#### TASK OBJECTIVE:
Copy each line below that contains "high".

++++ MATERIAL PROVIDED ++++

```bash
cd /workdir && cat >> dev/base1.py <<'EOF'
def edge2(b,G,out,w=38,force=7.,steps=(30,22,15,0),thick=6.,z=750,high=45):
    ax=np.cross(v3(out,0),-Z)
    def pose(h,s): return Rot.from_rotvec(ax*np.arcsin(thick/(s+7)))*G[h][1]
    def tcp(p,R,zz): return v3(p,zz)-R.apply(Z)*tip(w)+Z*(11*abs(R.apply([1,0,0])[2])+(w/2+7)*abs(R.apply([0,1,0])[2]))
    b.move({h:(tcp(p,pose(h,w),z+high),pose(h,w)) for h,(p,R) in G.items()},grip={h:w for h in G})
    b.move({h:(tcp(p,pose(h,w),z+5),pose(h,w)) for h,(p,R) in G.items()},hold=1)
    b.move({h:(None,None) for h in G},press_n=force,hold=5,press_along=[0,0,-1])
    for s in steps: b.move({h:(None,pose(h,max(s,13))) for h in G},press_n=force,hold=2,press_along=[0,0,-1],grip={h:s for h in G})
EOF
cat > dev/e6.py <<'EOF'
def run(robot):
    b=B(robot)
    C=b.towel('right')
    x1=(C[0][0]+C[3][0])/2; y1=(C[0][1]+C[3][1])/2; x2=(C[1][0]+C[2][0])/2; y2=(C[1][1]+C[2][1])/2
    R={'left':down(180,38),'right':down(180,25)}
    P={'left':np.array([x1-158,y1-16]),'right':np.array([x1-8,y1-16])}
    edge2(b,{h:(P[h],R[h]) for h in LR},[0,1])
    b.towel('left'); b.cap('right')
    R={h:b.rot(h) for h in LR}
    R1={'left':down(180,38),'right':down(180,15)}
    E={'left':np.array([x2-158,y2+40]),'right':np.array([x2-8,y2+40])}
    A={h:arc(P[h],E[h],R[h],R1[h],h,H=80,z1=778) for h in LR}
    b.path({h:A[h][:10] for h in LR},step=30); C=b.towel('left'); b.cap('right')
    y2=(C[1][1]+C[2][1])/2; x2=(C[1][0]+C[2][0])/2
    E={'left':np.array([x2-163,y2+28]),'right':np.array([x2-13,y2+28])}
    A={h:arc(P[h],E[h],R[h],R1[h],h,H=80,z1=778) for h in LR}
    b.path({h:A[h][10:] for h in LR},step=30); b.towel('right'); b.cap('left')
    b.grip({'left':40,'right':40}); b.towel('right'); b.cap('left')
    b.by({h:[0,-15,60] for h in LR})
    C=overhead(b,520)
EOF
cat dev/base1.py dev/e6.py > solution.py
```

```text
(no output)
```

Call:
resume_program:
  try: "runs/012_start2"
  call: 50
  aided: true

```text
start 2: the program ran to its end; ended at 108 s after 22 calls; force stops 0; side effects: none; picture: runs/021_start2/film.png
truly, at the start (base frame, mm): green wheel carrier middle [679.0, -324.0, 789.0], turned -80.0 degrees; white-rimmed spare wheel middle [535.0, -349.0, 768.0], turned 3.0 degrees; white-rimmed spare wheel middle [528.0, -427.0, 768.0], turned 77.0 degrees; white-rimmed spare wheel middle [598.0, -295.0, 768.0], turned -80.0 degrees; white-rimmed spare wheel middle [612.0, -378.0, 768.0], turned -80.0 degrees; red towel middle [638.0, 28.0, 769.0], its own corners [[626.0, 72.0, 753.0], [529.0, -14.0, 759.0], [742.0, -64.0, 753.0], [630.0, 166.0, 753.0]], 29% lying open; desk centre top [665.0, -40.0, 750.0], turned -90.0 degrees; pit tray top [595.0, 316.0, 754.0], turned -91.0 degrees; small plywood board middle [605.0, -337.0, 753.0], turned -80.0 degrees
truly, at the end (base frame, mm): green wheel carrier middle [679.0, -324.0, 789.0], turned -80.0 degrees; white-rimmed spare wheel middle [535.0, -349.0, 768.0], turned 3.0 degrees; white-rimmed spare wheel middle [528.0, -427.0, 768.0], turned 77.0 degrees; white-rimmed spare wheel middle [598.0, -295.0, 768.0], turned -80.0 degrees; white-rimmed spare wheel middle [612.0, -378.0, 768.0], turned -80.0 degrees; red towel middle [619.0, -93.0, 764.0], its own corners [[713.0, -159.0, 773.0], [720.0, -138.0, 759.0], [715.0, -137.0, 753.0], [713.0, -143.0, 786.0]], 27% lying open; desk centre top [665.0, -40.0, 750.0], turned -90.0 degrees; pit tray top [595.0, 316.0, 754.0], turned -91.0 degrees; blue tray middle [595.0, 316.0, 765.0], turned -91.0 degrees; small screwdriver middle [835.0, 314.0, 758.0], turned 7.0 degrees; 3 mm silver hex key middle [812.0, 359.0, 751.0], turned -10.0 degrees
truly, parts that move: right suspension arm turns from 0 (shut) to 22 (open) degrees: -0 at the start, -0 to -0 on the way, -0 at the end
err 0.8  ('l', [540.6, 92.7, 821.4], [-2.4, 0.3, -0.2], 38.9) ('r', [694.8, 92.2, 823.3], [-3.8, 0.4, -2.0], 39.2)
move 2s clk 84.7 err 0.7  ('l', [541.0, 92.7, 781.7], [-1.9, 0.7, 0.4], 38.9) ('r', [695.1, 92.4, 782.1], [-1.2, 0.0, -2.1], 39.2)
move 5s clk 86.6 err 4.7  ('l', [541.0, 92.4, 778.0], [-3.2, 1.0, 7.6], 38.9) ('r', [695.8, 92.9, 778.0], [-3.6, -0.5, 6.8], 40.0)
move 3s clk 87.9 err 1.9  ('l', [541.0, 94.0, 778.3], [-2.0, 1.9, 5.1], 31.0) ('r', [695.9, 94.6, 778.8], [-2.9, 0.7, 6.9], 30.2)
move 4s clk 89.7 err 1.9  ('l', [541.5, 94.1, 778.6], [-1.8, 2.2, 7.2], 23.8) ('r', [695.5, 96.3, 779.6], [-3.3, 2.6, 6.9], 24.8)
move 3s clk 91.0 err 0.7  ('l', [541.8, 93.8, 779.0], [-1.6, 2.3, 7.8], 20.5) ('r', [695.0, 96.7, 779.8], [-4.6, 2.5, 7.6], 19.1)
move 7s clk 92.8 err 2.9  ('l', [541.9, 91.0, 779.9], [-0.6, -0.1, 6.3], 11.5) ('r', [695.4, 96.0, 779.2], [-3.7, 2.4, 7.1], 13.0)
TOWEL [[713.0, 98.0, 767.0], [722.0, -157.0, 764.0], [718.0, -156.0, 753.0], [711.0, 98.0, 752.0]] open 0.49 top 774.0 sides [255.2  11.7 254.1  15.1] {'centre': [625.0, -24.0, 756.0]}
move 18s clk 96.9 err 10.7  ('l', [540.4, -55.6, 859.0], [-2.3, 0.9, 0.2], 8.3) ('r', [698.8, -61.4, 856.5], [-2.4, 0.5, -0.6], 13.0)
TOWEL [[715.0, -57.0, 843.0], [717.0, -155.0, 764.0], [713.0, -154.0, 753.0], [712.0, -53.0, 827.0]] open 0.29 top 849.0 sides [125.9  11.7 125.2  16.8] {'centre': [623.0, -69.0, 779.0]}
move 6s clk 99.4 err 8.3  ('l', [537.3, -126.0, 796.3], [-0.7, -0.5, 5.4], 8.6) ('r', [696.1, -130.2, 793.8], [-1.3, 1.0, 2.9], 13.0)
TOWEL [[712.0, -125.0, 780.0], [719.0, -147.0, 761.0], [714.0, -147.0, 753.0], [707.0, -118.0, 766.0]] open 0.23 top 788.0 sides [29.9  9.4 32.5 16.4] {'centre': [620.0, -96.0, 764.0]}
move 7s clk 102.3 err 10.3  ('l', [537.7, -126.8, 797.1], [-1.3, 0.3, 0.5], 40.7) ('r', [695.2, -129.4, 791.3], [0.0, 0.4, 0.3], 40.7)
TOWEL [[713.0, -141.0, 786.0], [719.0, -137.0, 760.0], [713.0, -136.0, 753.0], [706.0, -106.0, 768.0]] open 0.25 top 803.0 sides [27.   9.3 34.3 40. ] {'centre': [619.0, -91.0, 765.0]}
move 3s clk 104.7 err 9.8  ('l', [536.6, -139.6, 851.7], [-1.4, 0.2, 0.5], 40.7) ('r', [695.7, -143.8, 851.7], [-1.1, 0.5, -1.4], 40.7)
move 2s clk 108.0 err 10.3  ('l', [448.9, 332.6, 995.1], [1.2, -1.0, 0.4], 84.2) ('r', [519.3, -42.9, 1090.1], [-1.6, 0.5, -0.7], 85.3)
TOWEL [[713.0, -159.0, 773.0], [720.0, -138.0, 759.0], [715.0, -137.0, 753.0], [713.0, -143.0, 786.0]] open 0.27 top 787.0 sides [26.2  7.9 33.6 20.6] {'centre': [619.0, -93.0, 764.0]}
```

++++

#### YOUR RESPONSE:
def edge2(b,G,out,w=38,force=7.,steps=(30,22,15,0),thick=6.,z=750,high=45):
    b.move({h:(tcp(p,pose(h,w),z+high),pose(h,w)) for h,(p,R) in G.items()},grip={h:w for h in G})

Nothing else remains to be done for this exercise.